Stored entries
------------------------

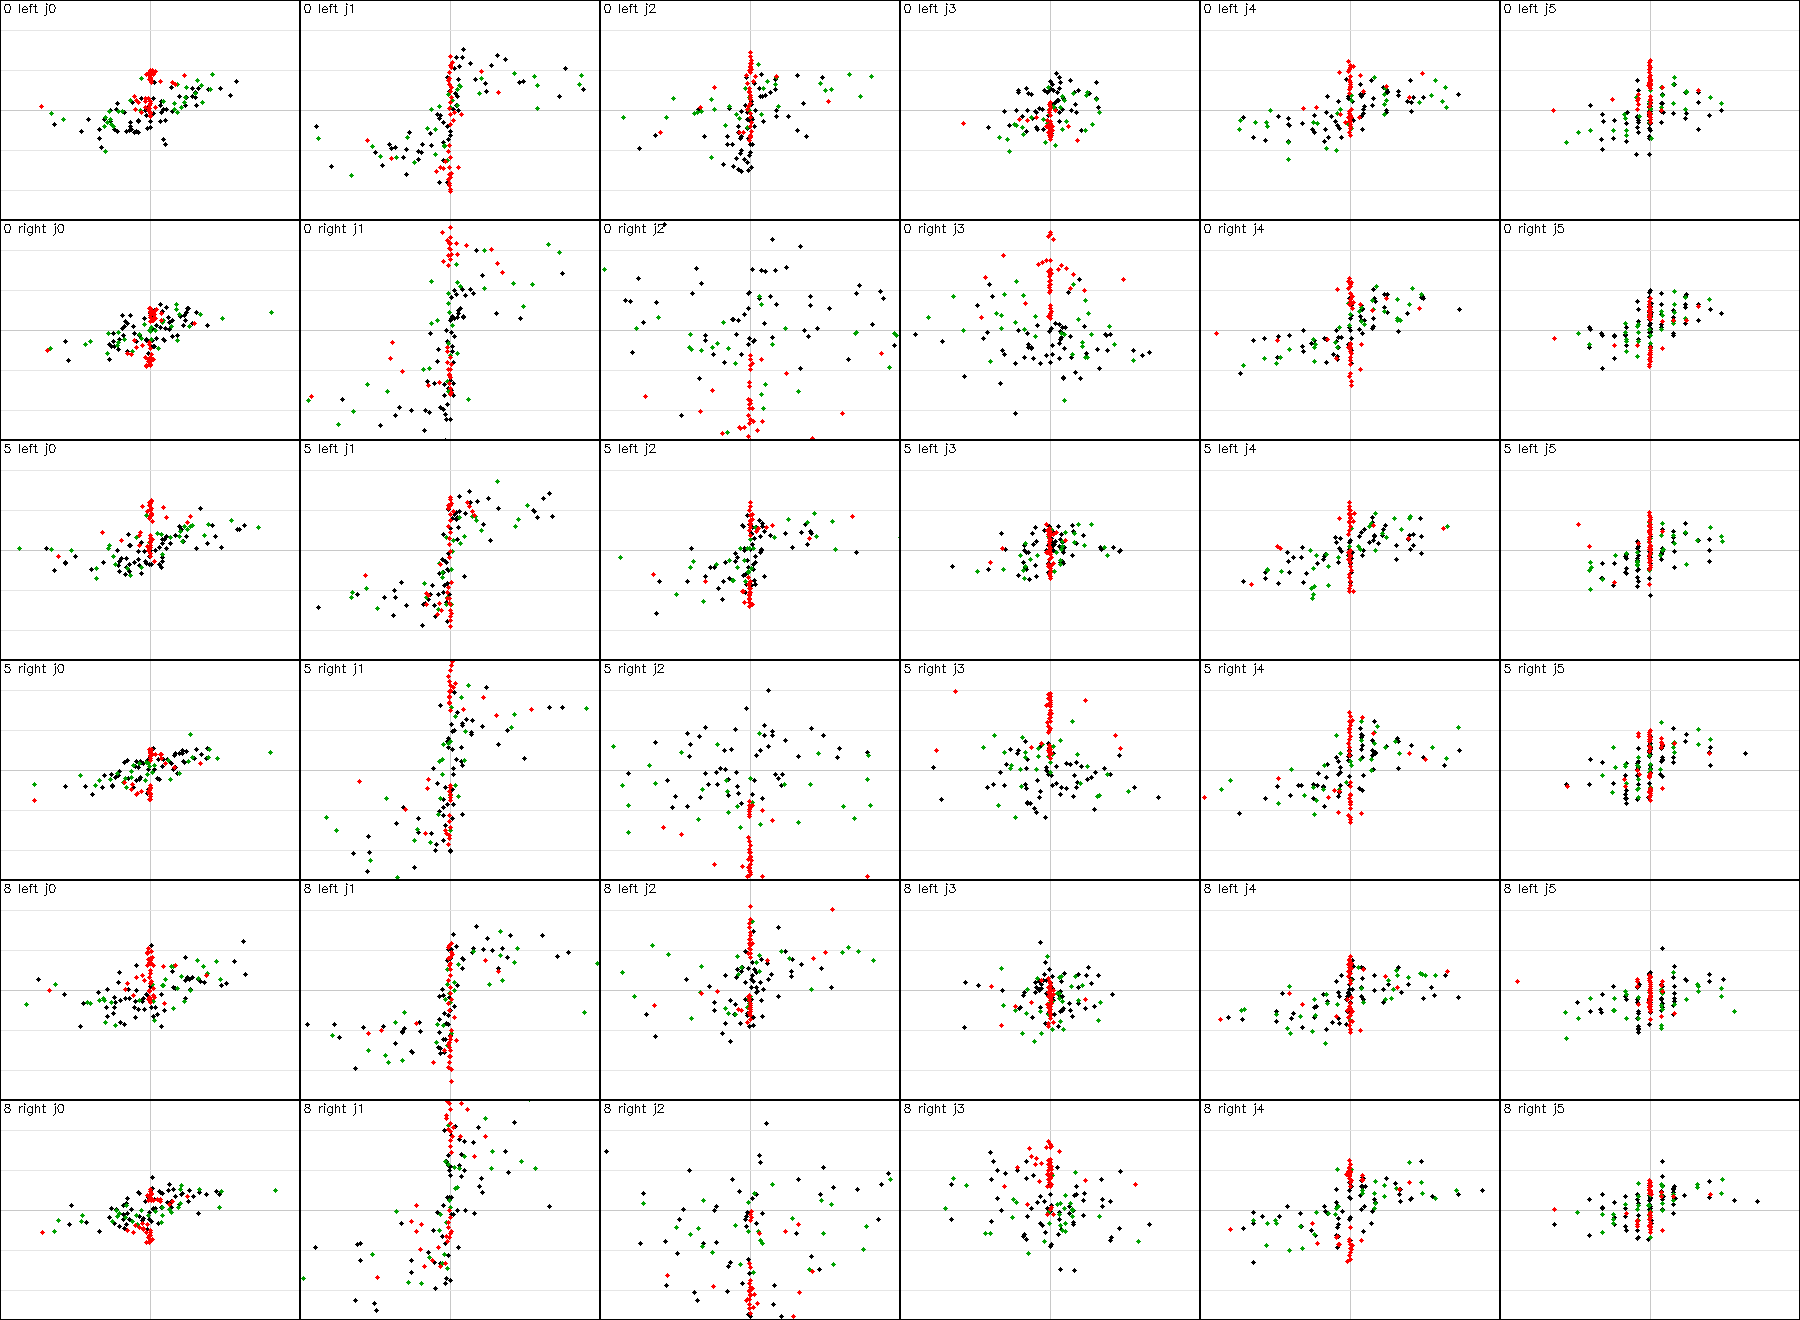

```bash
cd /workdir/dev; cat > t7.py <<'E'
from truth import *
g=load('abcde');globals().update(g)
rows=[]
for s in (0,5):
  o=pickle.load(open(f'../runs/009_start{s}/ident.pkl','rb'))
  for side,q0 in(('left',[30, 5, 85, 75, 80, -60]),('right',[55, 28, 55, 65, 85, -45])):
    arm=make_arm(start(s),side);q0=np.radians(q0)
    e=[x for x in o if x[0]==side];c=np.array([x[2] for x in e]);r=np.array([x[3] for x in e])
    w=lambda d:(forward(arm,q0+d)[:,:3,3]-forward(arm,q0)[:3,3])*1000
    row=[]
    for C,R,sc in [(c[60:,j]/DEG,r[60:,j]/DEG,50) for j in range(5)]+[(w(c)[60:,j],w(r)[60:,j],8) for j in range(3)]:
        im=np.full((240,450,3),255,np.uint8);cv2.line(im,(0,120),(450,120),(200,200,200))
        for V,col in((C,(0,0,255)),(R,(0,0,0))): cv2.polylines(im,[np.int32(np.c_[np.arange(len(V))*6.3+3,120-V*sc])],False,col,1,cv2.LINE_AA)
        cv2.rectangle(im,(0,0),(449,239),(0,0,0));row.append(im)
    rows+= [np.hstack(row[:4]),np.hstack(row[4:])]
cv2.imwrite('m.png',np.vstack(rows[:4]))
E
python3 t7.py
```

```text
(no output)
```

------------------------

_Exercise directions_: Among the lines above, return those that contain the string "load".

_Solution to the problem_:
g=load('abcde');globals().update(g)
  o=pickle.load(open(f'../runs/009_start{s}/ident.pkl','rb'))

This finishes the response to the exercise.